The studios behind horror adventures like Supermassive Games, Dawn, The Quarry and The Dark Pictures Anthology series have reportedly stopped developing unannounced blade runner games.
As reported by Insider Gaming, Supermassive was working on a “character-focused, film, action-adventure” game about the final Blade Runner called 2065’s Blade Runner: Time To Live. The story follows a vintage Nexus-6 model named So-Lange, under the orders to retire the leader of an underground replicant network, betrayed and killed in harsh environments, splitting the gameplay into stealth, combat, exploration, investigation and dramatic character interactions.
Insider Gaming claimed that the full development budget for Blade Runner: Time To Live was “a full development budget of about $45 million, including $9 million allocated to external performance capture and acting talent.
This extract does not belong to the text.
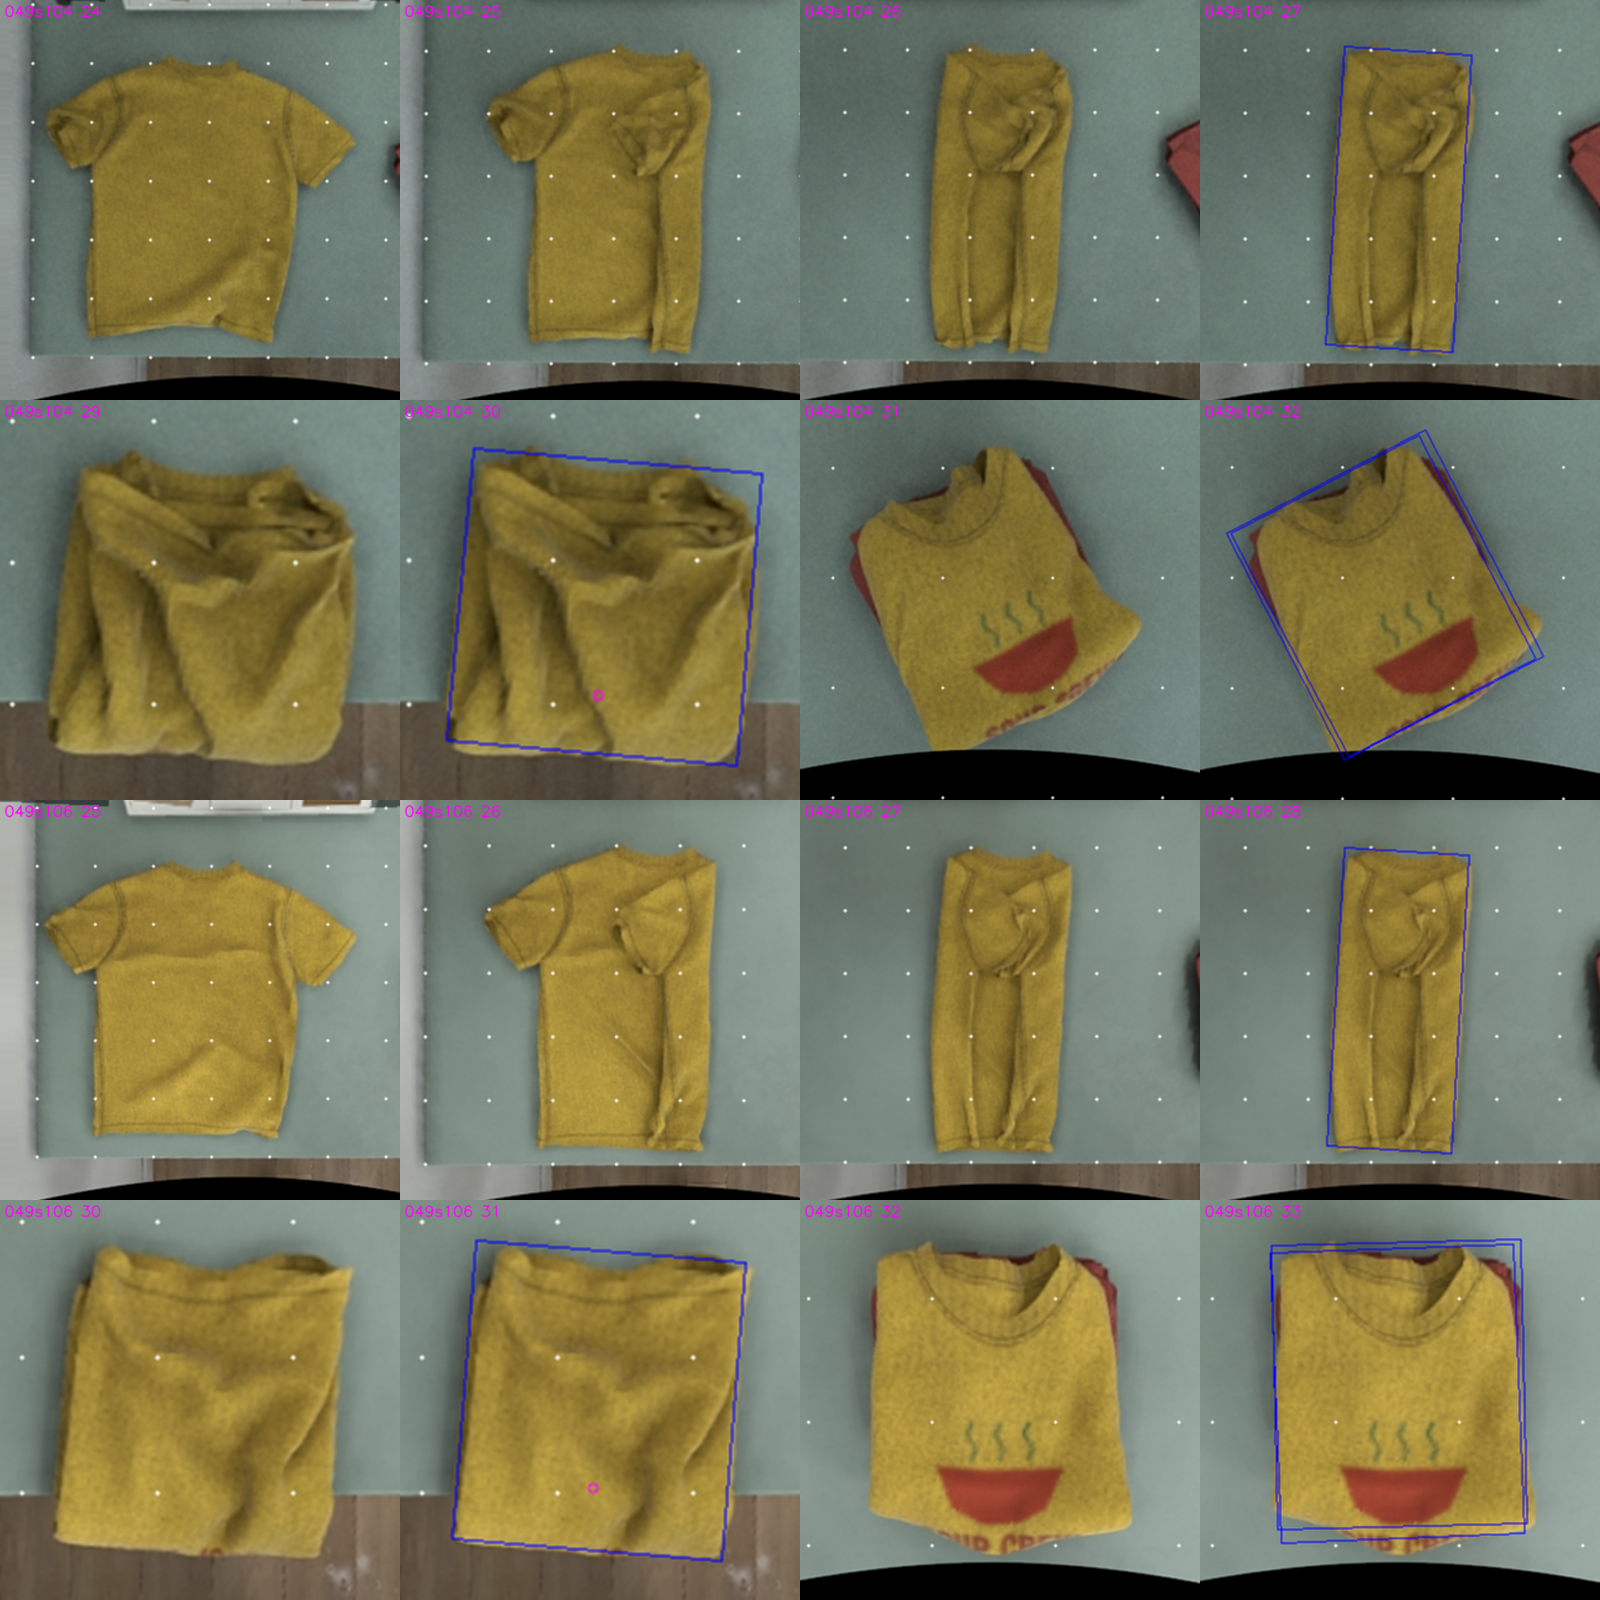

The report claimed that it had a 10-12 hour single-player story and had pre-production in September 2024, and was planning to launch in September 2027 and in September 2027 on current and next-generation consoles.
Through an Insider Gaming report, the game is said to have been torn apart due to issues with Alcon Entertainment, which owns the rights to Blade Runner. The project was cancelled late last year.
In the summer of 2023, publisher Annapurna Interactive announced that it would develop its first in-house game, titled Blade Runner 2033: Labyrinth, based on Blade Runner Franchise. It was billed for my first Blade Runner game in 25 years. Since then, we have not heard anything.
Supermassive Games has juggled several projects, including the next entry in Dark Pictures Series Directive 8020 and the development of Little Nightmares 3. The studio announced last year that it had left workers after being in “consultations” of about 90 people per Bloomberg Jason Schreier.
Meanwhile, until Supermassive’s, Dawn has a film that arrived at the theatre this weekend. Check out David F. Sanberg’s review of Dawn adaptation for the Silver Screen.
Eric is an Passthecontroller freelance writer.